Important dune systems come alive with wildlife as summer approaches

As summer approaches, Graham Williams, a member of Natural Resources Wales’ Land Management Team at Newborough National Nature Reserve and Forest writes about the site’s biodiversity and wildlife, including the vernal mining bee.

To stroll out on one of our coastal dune systems on a warm afternoon in spring is to witness the awakening of the dune inhabitants from their long winter slumber.

The first flowers to emerge, such as the yellow blossoms of coltsfoot, amongst the marram and dandelion on the green rolling canvass of fixed dunes and slacks are an early indicator of the succession of diverse species that will eventually carpet the dunes by mid-summer.

Tending to these flowers and ensuring their pollination is an army of invertebrates that go about their business largely unseen, but without which life on earth itself would be in peril. It really is a case of the small things matter.

Sand dunes support some of the richest invertebrate assemblages in the UK on a highly specialised and threatened habitat that can by definition only occur in limited areas of our coast. Many of the invertebrates on our dunes are therefore rare and wholly dependent on a rich mosaic of fixed and dynamic dune habitats. 

Some of our key species on dry dune areas are aculeates, a family of insects that contains ants, bees and wasps. These species thrive on the warm areas of exposed or partially exposed sand, often living a solitary existence. However, not all are solitary. On calm sunny days from late March to early June you might be lucky to see large numbers of vernal mining bees flying about or emerging from their collective burrows or nest aggregations.

The vernal mining bee is found throughout central and northern Europe extending east to China and Mongolia. Its mass emergence is synchronised with the appearance of male willow catkins, with male bees emerging before females.

The bees nest in firm, bare or sparsely-vegetated sandy slopes or hummocks, usually south facing, sometimes in very dense aggregations. Each nest has a main perpendicular burrow with short, alternate and radially-arranged lateral branches in the deepest part of the burrow, each terminating in a single cell.

A typical nest contains five or six cells each containing a single egg and a pollen mass. In hard sand, the main burrow is 12cm deep but in loose sand it may extend between 28 to 80cm. Each cell is lined with a transparent cellophane-like membrane which is waterproof, resistant to fungal attack and maintains the correct humidity level during larval development. The source of the membrane is a liquid secretion of the Dufour's gland in the abdomen which is applied with the tongue.

Until very recently, the vernal mining bee had a very restricted distribution in the UK with populations confined to coastal dune systems in Wales and north-west England. It has been recognised as a distinct subspecies, from continental populations on the basis of certain morphological and biological features.

In Wales, it has historically been found on many of our major dune systems such as Newborough, where colonies can number in the thousands.
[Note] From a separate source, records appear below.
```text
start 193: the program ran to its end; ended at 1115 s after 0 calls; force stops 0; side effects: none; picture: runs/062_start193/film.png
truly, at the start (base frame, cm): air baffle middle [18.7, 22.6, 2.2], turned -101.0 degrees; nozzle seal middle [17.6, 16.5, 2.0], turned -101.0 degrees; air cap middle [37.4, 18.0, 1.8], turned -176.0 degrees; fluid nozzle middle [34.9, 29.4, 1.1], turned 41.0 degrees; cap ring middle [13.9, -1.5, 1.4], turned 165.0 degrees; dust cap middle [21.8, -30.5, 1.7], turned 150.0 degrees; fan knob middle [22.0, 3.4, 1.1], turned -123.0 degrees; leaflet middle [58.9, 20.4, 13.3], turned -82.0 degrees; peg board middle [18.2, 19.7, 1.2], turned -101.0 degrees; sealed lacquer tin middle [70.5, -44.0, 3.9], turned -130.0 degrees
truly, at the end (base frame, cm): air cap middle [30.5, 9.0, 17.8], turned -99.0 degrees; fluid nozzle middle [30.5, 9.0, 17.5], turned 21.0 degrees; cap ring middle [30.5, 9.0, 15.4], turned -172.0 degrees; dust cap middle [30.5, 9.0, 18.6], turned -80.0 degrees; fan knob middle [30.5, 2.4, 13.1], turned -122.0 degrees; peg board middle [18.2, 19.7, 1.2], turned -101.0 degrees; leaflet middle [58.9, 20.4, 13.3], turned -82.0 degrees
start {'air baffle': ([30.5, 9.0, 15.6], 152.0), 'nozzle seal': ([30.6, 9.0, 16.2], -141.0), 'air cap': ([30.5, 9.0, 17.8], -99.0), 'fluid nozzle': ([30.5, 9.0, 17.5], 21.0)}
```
In good years, almost all suitable nesting habitat can be occupied.  Whilst mostly restricted to the large coastal dune systems it has now spread to both active and disused sand quarries inland and smaller dune systems such as Morfa Conwy and Cinmel.

Whilst its recent spread to areas outside of its core habitat strongholds is a success story, the direct loss of dune habitat by conversion to other land uses and the decline in bare and open sand dune habitat has impacted the species over the past few decades.

Bare sand is the lifeblood of our dune systems, but our larger sites now support as little as 3 per cent of this precious resource with sites like Newborough having lost much of its bare sand habitat since the 1940s.

Management of our core dune areas through controlling impacts that drive stabilisation and restoring precious dune habitat is key to ensuring the survival of our specialist invertebrates and wider dune biodiversity.